Vom Viehmarkt zur Einkaufsmeile

Auf Frankfurts „Zeil“ bleibt niemals etwas wie es ist

Sie ist laut einer aktuellen Analyse Deutschlands Einkaufsstraße mit dem höchsten Passantenaufkommen. Die Zeil hat im Laufe der Jahrhunderte stets ihr Gesicht gewandelt. Im Mittelalter ein Viehmarkt, reiht sich heute hier Kaufhaus an Kaufhaus. Jetzt bereitet das Planungsamt ein „lifting“ des Straßenraums vor und hat dafür einen Ideenwettbewerb ausgeschrieben.

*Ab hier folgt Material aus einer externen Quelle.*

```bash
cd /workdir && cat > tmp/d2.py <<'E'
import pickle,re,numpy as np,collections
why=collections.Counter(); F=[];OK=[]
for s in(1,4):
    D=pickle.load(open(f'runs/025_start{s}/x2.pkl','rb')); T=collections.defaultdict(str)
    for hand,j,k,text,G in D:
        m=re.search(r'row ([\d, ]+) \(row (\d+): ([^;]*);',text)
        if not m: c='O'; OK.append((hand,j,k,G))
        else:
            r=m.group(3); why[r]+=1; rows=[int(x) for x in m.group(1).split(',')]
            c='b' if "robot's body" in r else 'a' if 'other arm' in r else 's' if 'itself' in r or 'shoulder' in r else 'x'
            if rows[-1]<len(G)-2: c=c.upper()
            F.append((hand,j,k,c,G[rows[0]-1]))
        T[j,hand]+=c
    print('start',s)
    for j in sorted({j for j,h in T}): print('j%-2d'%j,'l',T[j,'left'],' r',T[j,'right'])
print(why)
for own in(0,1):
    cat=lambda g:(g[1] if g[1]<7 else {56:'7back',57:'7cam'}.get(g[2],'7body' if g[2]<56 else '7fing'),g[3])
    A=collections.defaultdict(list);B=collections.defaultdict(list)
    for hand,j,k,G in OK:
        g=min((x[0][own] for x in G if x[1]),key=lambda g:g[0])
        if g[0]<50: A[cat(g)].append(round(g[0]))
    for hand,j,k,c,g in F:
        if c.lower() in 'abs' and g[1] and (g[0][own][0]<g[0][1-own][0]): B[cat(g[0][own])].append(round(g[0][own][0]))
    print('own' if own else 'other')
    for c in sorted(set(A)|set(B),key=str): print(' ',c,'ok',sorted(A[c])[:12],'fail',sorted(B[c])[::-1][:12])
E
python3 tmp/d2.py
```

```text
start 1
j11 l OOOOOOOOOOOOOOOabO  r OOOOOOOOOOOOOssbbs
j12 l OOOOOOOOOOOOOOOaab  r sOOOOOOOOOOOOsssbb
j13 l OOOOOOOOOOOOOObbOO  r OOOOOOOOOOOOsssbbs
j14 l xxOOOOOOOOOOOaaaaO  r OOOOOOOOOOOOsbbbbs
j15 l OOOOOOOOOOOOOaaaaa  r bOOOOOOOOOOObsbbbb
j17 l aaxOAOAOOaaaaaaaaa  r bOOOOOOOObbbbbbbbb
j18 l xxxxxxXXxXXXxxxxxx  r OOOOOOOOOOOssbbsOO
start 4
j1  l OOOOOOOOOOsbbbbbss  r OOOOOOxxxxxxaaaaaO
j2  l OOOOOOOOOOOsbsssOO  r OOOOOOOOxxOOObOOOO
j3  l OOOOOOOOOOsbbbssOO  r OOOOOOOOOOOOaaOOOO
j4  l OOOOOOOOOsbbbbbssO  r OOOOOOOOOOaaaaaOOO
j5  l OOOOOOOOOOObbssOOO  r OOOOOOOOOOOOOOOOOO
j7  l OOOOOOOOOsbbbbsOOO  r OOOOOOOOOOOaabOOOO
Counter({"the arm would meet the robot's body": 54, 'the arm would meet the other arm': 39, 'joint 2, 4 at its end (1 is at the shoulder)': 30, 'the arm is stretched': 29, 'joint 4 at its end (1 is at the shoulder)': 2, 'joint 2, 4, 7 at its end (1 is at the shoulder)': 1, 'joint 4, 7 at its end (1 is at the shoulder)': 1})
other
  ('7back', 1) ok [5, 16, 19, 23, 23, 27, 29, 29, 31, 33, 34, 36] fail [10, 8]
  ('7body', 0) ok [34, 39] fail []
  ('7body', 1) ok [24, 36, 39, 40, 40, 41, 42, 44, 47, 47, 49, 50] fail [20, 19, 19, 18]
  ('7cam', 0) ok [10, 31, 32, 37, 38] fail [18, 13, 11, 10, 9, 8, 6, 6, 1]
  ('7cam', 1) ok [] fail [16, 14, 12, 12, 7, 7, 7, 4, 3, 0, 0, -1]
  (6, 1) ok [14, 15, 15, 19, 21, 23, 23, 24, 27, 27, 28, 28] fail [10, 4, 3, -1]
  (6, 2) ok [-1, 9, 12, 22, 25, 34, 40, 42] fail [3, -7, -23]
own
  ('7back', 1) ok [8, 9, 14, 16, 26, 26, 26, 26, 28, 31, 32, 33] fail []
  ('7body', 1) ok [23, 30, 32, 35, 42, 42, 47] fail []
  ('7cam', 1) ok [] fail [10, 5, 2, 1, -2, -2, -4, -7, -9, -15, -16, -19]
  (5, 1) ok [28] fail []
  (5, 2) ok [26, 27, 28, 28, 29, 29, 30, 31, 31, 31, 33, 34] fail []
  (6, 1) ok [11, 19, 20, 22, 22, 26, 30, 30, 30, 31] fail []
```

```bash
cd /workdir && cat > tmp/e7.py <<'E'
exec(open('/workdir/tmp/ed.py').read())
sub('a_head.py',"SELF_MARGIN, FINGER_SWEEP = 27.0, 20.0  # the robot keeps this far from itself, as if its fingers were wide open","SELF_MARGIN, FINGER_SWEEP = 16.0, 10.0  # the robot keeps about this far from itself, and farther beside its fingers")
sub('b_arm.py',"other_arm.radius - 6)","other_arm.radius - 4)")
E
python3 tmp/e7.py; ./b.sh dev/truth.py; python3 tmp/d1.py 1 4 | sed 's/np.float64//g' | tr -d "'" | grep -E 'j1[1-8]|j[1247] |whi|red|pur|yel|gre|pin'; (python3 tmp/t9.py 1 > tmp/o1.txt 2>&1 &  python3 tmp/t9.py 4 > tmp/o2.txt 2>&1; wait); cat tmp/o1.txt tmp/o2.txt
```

Frankfurt am Main (pia) Im Jahr 1710 wurde im Gasthaus zum Weidenhof auf der Zeil dem Wirtsehepaar ein Sohn namens Johann Caspar Goethe geboren, dessen Sohn wiederum der größte deutsche Dichter werden sollte. Im Jahr 1848 logierte im Haus Mozart, das an der Stelle des 1843 abgerissenen Weidenhofs errichtet worden war, der Paulskirchenabgeordnete Felix Fürst von Lichnowsky, der während des Septemberaufstands in jenem Jahr von der empörten Volksmenge auf der Bornheimer Heide totgeschlagen wurde. Im Jahr 1904 eröffnete in einem Neubau, dem das Haus Mozart hatte weichen müssen, die Firma Frank & Baer ein Warenhaus, das den Grundstock für den heutigen Kaufhof bildete.

So wechselvoll wie die Geschichte dieses Anwesens ist auch die Historie der Straße, in der es liegt. Im Laufe der Jahrhunderte hat sich die Zeil vom Viehmarkt zur Prachtstraße und schließlich zur Einkaufsmeile gewandelt. Vor hundert Jahren, zum Ende des Jahres 1900, wurde Frankfurts erstes modernes Großkaufhaus, das Warenhaus Schmoller (an der Stelle des heutigen Hertie), auf der Zeil eröffnet. Heute reiht sich Kaufhaus an Kaufhaus, Geschäft an Geschäft. Zu Spitzenzeiten, etwa am Samstagnachmittag, eilen stündlich bis zu 21.200 Menschen über die etwa 450 Meter lange Fußgängerzone. Damit ist die Zeil Deutschlands Einkaufsstraße mit dem höchsten Passantenaufkommen, wie aus einer Frequenzanalyse der Blumenauer Immobilien Holding vom September 2000 hervorgeht.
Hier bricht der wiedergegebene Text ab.